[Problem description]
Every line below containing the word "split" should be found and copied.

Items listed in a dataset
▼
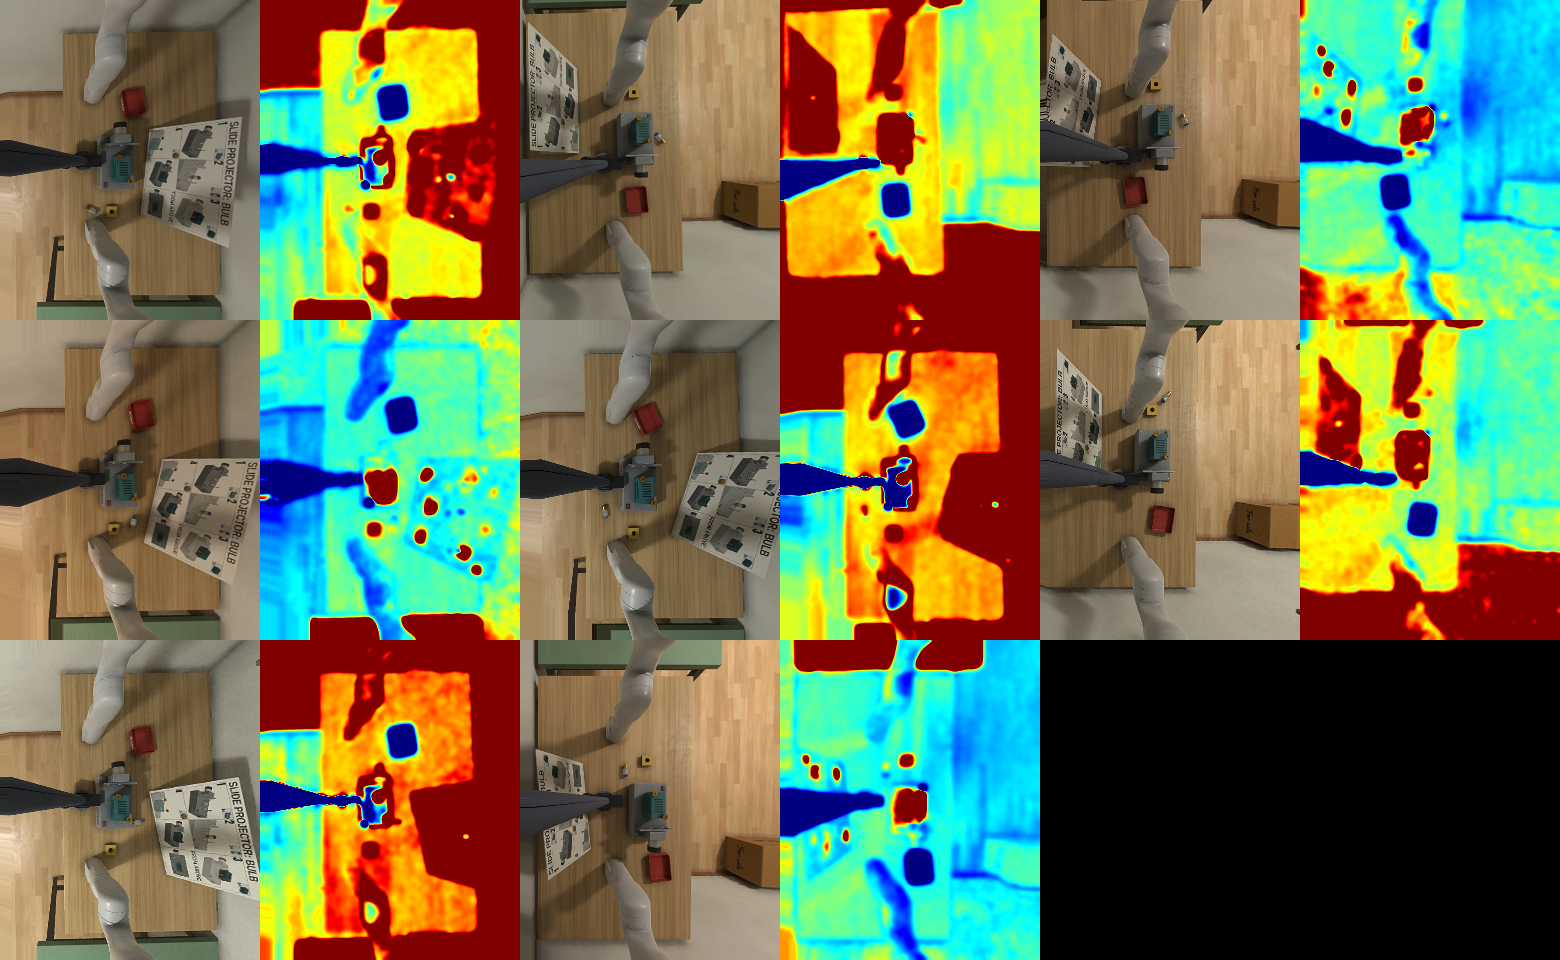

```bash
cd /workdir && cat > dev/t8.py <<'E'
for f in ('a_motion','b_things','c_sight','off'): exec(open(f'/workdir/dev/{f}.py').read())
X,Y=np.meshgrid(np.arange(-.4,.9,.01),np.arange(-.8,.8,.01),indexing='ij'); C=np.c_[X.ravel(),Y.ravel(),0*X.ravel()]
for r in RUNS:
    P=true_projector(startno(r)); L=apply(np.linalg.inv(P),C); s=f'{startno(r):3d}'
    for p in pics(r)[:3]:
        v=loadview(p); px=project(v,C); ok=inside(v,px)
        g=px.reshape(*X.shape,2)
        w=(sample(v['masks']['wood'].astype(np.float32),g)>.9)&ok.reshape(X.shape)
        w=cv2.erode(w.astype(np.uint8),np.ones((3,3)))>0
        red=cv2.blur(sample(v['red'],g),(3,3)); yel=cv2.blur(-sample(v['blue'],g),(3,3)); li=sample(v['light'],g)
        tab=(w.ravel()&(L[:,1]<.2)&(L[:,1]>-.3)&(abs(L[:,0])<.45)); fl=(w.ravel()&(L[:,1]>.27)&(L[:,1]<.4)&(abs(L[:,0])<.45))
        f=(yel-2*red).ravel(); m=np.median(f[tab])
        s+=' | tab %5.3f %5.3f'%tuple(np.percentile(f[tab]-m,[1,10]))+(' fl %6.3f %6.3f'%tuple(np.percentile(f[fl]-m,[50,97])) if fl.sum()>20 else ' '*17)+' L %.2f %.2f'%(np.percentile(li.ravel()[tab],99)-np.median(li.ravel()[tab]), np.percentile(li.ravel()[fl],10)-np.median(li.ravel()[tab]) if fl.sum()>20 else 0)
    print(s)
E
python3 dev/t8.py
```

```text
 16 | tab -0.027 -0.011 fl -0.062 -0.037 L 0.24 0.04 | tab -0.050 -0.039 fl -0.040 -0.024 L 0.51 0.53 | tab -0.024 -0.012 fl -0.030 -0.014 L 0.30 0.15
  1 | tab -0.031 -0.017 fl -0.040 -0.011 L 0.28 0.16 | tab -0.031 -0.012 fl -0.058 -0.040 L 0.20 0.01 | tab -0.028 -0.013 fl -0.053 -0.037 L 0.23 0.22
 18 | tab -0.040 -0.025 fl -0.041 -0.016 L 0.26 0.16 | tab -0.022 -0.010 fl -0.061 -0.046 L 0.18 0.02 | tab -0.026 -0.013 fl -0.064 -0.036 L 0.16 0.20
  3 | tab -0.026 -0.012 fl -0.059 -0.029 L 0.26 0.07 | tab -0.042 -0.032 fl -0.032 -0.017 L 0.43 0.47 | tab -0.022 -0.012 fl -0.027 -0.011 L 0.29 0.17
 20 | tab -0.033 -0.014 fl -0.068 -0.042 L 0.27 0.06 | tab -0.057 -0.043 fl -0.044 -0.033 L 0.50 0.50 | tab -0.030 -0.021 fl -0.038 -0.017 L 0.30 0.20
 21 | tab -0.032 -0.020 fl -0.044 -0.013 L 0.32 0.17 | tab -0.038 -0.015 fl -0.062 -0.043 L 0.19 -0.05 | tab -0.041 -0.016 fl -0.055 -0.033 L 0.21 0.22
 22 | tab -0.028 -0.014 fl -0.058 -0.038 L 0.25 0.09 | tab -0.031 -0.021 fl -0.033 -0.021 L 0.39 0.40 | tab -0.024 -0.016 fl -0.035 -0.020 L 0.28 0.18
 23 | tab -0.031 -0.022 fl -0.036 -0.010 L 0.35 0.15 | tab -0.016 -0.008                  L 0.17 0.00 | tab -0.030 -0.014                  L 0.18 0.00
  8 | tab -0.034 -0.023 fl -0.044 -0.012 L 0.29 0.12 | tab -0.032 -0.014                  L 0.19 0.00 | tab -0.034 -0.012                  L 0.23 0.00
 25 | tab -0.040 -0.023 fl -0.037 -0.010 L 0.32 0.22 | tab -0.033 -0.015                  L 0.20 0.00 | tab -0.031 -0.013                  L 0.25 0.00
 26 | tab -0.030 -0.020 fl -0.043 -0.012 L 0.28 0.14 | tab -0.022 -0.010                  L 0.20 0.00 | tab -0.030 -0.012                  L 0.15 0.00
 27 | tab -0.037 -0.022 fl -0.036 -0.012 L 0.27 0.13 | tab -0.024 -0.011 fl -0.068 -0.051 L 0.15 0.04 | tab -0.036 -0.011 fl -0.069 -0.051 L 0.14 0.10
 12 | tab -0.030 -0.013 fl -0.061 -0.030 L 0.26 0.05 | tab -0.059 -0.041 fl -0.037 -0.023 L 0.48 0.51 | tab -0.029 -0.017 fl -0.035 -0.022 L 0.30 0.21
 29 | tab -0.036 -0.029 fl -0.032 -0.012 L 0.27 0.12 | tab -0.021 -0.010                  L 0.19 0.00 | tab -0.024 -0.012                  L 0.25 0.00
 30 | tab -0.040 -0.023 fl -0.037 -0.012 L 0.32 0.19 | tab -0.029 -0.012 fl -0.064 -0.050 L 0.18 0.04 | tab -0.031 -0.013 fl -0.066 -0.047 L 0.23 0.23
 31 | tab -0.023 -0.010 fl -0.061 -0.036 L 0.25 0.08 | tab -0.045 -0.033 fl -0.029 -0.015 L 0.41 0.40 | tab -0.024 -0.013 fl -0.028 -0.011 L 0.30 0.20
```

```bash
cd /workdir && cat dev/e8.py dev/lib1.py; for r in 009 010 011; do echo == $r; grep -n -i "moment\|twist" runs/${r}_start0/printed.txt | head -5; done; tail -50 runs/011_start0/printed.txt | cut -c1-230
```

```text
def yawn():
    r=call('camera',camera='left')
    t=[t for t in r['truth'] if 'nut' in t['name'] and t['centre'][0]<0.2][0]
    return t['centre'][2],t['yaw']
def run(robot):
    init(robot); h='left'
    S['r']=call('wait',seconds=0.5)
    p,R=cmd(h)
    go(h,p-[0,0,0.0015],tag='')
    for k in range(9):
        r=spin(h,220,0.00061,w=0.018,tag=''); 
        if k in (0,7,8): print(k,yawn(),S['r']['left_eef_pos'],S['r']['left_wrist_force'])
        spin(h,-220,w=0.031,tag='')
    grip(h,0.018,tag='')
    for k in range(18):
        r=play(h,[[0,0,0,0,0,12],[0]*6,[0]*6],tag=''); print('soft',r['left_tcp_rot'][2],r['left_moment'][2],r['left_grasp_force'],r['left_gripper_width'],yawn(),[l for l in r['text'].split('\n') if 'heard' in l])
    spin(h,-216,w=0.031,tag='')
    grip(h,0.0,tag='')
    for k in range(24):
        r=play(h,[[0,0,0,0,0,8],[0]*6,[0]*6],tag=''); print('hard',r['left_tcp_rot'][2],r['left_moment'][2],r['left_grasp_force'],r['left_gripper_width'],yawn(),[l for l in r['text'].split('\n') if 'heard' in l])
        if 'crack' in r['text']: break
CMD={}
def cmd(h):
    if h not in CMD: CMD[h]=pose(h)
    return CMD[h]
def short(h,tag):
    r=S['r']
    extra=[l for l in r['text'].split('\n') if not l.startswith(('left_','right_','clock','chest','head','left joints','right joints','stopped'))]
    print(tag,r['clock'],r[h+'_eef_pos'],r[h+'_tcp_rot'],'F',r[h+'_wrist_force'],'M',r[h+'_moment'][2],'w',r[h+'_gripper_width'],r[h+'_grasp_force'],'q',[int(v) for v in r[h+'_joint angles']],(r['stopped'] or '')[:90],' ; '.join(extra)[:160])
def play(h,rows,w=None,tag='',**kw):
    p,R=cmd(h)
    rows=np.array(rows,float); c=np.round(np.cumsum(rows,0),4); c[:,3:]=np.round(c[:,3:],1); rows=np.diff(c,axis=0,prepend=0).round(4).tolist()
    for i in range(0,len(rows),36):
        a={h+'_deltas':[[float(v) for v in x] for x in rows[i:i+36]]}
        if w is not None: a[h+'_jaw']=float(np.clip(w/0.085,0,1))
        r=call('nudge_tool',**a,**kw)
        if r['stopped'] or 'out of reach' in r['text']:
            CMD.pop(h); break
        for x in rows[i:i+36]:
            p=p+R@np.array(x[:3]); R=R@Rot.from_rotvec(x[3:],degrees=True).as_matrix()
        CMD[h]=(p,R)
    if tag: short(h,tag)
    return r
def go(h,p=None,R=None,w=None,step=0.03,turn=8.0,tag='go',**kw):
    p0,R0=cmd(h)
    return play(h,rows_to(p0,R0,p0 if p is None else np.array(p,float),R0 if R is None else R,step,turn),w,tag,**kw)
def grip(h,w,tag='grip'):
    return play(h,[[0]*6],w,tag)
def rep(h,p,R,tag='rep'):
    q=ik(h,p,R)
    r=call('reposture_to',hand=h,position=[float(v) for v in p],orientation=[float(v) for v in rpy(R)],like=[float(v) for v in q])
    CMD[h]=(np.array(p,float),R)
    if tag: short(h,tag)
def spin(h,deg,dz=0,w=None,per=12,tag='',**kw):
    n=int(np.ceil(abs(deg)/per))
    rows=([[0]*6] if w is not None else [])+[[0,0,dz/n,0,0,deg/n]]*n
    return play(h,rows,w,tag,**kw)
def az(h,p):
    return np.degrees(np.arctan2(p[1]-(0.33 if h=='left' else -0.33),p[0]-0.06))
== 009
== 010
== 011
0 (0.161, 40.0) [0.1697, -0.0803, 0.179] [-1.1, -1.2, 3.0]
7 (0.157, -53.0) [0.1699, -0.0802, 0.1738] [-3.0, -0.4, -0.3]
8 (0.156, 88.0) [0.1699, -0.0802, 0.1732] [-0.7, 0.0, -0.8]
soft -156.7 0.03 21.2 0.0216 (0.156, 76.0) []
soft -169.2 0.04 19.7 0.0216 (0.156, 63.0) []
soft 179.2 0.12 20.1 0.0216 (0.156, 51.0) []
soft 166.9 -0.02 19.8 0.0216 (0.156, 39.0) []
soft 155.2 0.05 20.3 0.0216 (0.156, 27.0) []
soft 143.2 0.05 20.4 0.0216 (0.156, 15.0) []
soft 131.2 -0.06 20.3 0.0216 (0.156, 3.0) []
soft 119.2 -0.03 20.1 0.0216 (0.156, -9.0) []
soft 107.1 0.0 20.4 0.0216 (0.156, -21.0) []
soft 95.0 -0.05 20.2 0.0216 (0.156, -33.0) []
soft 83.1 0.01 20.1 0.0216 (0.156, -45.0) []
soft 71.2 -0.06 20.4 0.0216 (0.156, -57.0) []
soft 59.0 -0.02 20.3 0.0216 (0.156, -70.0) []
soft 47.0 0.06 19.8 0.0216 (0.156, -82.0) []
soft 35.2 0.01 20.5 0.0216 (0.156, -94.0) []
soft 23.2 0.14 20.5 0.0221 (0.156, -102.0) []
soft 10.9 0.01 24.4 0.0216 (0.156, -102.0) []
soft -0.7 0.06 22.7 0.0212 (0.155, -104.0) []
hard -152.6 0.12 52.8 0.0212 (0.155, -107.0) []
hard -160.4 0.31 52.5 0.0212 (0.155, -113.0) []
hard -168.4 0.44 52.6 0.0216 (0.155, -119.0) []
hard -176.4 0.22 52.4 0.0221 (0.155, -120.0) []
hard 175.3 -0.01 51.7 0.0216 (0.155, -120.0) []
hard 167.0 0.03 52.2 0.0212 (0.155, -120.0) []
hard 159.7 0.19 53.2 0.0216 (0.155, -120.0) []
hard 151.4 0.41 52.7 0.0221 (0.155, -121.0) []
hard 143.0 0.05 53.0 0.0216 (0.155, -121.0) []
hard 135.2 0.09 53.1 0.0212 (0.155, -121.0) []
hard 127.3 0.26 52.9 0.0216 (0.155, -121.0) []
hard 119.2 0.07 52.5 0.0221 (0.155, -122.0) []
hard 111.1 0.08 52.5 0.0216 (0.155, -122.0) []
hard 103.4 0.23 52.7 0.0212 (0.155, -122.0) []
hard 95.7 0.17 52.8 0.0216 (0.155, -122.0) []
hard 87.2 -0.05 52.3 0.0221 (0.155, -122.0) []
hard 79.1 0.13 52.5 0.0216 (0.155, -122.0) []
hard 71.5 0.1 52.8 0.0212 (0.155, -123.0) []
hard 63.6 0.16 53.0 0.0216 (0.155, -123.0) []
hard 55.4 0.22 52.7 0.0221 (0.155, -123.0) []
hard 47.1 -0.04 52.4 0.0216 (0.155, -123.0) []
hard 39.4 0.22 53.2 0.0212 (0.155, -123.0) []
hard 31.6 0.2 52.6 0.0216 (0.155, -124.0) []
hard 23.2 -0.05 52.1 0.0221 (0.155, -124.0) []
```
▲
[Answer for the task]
        r=play(h,[[0,0,0,0,0,12],[0]*6,[0]*6],tag=''); print('soft',r['left_tcp_rot'][2],r['left_moment'][2],r['left_grasp_force'],r['left_gripper_width'],yawn(),[l for l in r['text'].split('\n') if 'heard' in l])
        r=play(h,[[0,0,0,0,0,8],[0]*6,[0]*6],tag=''); print('hard',r['left_tcp_rot'][2],r['left_moment'][2],r['left_grasp_force'],r['left_gripper_width'],yawn(),[l for l in r['text'].split('\n') if 'heard' in l])
    extra=[l for l in r['text'].split('\n') if not l.startswith(('left_','right_','clock','chest','head','left joints','right joints','stopped'))]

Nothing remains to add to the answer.